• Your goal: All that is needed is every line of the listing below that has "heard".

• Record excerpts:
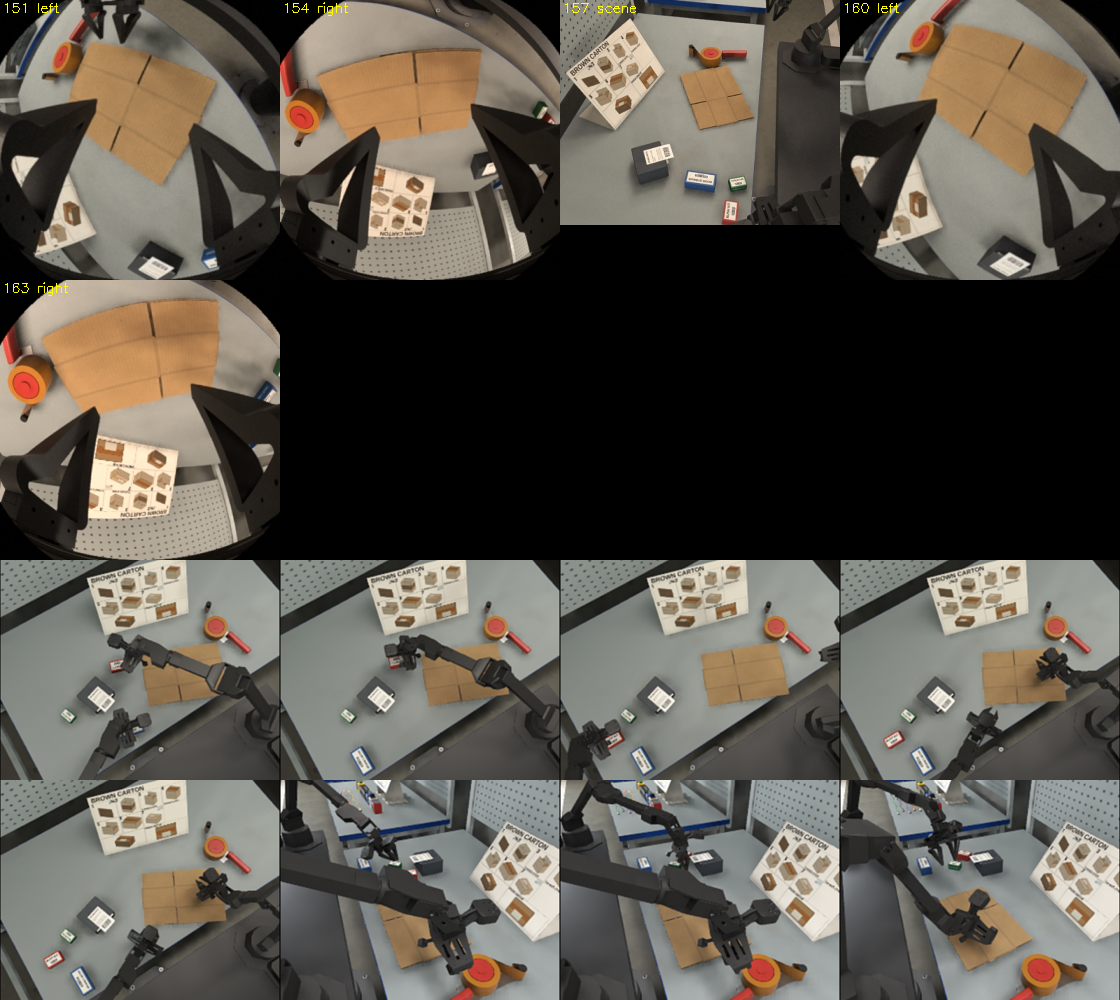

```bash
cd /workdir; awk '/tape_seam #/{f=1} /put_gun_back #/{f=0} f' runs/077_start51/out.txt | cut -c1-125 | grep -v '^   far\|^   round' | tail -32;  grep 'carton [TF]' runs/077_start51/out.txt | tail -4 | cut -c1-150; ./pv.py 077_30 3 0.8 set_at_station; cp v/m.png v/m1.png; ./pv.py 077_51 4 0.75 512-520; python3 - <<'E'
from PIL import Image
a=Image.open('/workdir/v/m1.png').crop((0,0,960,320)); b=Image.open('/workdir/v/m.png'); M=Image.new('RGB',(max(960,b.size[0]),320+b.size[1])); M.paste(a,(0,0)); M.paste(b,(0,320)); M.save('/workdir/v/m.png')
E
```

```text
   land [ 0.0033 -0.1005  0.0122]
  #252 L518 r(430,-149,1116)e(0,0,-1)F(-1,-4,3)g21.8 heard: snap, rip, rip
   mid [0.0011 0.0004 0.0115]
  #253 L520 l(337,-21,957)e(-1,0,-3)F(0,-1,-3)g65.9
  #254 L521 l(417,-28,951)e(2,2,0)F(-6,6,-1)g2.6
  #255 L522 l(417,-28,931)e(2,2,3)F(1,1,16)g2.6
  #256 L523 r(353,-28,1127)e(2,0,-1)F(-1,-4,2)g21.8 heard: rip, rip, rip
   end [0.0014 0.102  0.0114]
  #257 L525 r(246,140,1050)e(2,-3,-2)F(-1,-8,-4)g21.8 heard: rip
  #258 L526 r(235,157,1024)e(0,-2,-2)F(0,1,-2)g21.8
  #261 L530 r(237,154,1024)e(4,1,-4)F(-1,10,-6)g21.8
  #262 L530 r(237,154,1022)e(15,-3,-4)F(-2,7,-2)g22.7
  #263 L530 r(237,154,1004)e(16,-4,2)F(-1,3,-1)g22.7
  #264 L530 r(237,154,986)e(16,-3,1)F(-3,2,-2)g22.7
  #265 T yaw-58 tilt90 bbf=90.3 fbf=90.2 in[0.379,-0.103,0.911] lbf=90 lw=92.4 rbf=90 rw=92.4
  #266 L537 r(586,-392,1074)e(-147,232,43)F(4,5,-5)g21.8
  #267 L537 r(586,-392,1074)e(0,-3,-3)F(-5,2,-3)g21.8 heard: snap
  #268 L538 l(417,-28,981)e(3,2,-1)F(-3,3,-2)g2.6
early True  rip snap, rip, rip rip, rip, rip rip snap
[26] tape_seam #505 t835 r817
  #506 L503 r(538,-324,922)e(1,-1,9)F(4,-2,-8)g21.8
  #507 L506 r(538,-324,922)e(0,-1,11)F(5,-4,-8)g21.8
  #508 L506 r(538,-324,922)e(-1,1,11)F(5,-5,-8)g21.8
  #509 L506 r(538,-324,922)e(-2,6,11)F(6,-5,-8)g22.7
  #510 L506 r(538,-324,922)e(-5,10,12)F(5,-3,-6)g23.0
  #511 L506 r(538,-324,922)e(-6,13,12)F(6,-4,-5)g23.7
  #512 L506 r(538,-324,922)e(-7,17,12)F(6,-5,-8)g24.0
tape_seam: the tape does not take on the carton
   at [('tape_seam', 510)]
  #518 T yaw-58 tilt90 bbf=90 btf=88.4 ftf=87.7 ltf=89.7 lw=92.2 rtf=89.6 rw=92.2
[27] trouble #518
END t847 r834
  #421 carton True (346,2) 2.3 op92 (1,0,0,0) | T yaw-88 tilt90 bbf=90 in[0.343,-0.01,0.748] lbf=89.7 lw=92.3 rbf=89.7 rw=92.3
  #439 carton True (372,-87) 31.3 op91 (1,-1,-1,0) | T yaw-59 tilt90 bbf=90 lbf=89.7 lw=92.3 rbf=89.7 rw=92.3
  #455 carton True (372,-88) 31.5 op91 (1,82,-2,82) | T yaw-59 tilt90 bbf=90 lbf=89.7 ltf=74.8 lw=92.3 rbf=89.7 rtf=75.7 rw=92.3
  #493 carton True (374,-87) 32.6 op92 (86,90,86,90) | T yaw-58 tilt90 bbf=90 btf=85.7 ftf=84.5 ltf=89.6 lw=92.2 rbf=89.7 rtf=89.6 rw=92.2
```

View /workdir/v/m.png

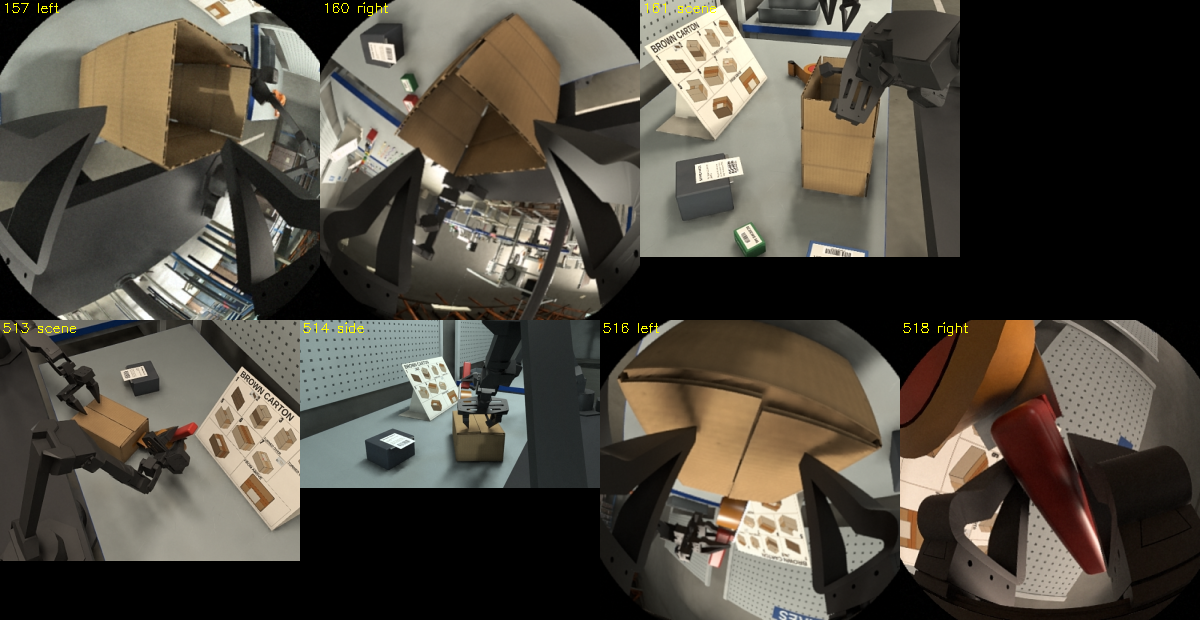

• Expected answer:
  #252 L518 r(430,-149,1116)e(0,0,-1)F(-1,-4,3)g21.8 heard: snap, rip, rip
  #256 L523 r(353,-28,1127)e(2,0,-1)F(-1,-4,2)g21.8 heard: rip, rip, rip
  #257 L525 r(246,140,1050)e(2,-3,-2)F(-1,-8,-4)g21.8 heard: rip
  #267 L537 r(586,-392,1074)e(0,-3,-3)F(-5,2,-3)g21.8 heard: snap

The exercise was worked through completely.